Constant Approximating Parameterized $k$-SetCover is W[2]-hard

TL;DR

This paper proves that approximating the parameterized k-SetCover problem within any constant ratio is W[2]-hard, using a novel threshold graph composition technique that avoids reliance on the PCP theorem.

Contribution

Introduces a new threshold graph composition method to establish W[2]-hardness of constant ratio approximation for parameterized k-SetCover, independent of PCP theorem.

Findings

W[2]-hardness of constant ratio approximation for parameterized k-SetCover

New threshold graph composition technique developed

Implications for non-parameterized k-SetCover approximation limits

Abstract

In this paper, we prove that it is W[2]-hard to approximate k-SetCover within any constant ratio.
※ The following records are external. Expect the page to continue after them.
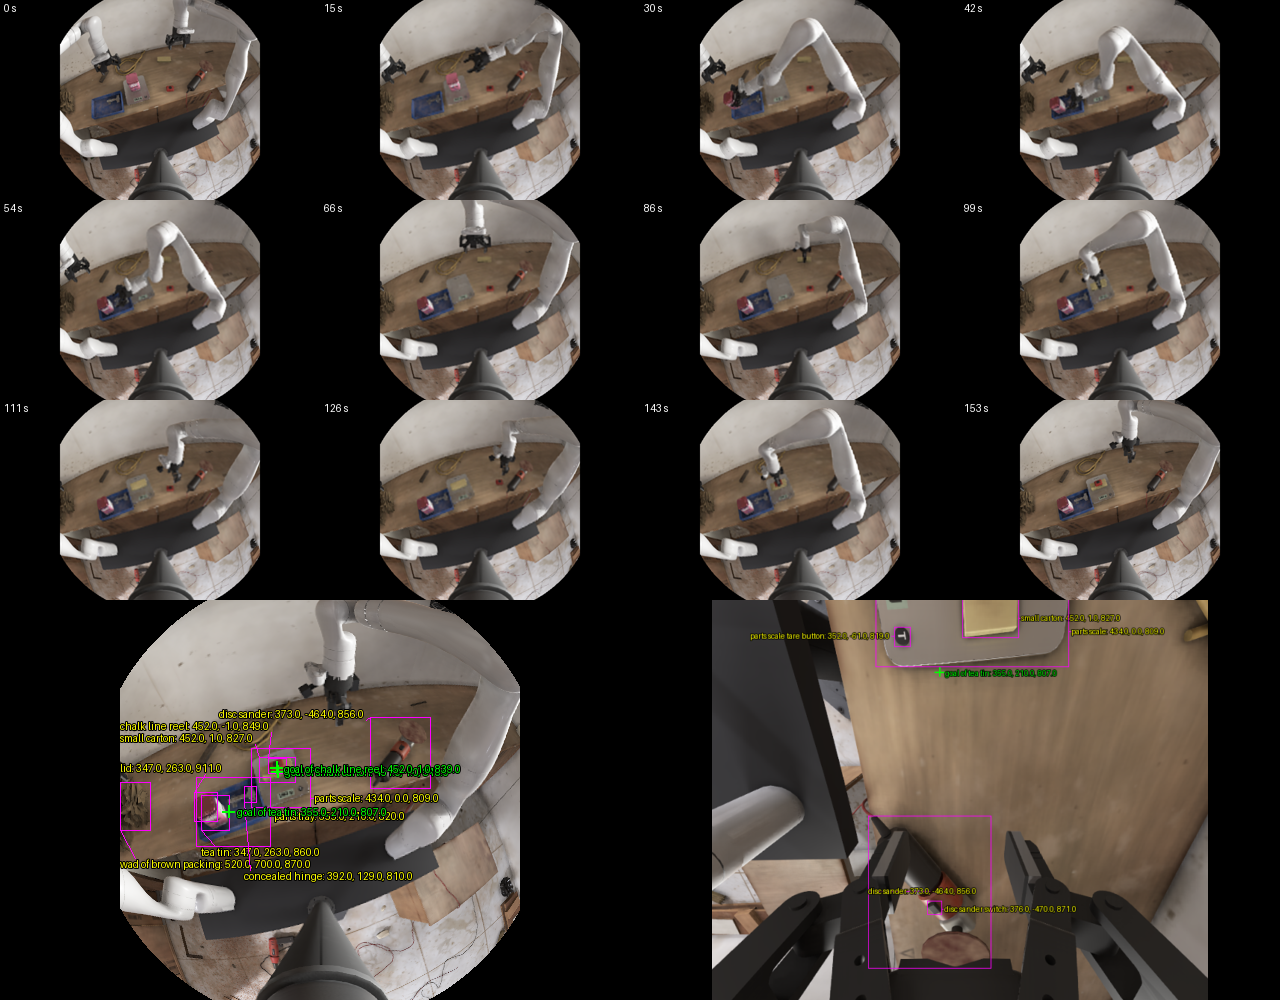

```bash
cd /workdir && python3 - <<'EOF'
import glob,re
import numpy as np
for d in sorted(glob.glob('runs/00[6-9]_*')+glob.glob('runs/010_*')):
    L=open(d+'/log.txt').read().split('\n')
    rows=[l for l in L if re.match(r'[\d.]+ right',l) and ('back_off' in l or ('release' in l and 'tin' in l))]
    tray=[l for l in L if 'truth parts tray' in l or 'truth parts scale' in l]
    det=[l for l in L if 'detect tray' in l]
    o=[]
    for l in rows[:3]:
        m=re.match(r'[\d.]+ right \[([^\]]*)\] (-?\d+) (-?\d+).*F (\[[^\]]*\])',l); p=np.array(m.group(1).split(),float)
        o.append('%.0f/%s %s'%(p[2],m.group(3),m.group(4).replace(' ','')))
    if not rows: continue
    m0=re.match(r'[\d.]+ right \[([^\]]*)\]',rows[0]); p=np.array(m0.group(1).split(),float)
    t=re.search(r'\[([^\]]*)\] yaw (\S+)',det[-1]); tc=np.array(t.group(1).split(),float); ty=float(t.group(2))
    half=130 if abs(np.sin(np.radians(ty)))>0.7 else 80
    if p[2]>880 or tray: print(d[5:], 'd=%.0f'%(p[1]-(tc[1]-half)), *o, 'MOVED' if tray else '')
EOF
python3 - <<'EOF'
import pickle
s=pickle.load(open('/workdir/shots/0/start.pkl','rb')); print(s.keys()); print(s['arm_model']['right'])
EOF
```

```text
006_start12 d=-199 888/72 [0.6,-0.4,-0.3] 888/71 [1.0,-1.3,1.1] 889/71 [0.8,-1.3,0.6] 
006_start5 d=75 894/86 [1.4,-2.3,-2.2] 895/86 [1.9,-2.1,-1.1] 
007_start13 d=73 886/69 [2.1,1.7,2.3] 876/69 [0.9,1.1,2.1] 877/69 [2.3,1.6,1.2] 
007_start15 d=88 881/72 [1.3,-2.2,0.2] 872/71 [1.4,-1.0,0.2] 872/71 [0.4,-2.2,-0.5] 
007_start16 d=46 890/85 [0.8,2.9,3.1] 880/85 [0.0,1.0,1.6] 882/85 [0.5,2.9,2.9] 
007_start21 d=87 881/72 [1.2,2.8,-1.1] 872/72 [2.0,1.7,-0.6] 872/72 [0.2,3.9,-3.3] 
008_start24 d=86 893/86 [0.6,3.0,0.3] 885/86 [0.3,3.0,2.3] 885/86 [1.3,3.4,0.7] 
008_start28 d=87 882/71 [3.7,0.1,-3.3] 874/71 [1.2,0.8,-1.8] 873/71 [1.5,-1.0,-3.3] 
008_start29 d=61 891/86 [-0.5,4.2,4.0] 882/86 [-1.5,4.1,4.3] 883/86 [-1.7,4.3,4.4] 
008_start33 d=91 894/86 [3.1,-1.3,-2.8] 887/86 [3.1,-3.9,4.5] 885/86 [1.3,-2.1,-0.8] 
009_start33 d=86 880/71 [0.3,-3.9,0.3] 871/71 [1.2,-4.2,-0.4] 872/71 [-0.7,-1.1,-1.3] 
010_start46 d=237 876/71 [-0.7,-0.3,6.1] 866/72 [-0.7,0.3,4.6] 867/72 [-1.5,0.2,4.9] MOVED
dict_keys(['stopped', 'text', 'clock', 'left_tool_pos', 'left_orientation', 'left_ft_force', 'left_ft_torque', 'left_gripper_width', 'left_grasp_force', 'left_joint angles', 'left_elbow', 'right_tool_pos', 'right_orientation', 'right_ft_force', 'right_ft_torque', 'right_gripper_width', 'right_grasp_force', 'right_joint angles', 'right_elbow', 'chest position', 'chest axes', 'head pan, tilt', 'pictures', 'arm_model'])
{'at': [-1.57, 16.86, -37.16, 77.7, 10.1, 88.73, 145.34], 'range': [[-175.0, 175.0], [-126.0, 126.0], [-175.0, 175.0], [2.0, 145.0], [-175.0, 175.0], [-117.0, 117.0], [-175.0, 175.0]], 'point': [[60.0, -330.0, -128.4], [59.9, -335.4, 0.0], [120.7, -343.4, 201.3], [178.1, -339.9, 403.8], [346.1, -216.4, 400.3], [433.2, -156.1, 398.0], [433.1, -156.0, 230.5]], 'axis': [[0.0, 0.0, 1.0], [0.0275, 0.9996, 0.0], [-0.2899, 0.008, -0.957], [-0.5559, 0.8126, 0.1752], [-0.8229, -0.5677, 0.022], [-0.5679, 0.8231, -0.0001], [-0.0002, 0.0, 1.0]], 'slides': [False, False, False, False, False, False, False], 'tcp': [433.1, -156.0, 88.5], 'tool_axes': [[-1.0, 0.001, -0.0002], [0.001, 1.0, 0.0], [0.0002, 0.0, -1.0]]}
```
Our proof is built upon the recently developed threshold graph composition technique. We propose a strong notion of threshold graphs and use a new composition method to prove this result. Our technique could also be applied to rule out polynomial time $o\left(\frac{\log n}{\log \log n}\right)$ ratio approximation algorithms for the non-parameterized k-SetCover problem with $k$ as small as $O\left(\frac{\log n}{\log \log n}\right)^3$, assuming W[1]$\neq$FPT. We highlight that our proof does not depend on the well-known PCP theorem, and only involves simple combinatorial objects.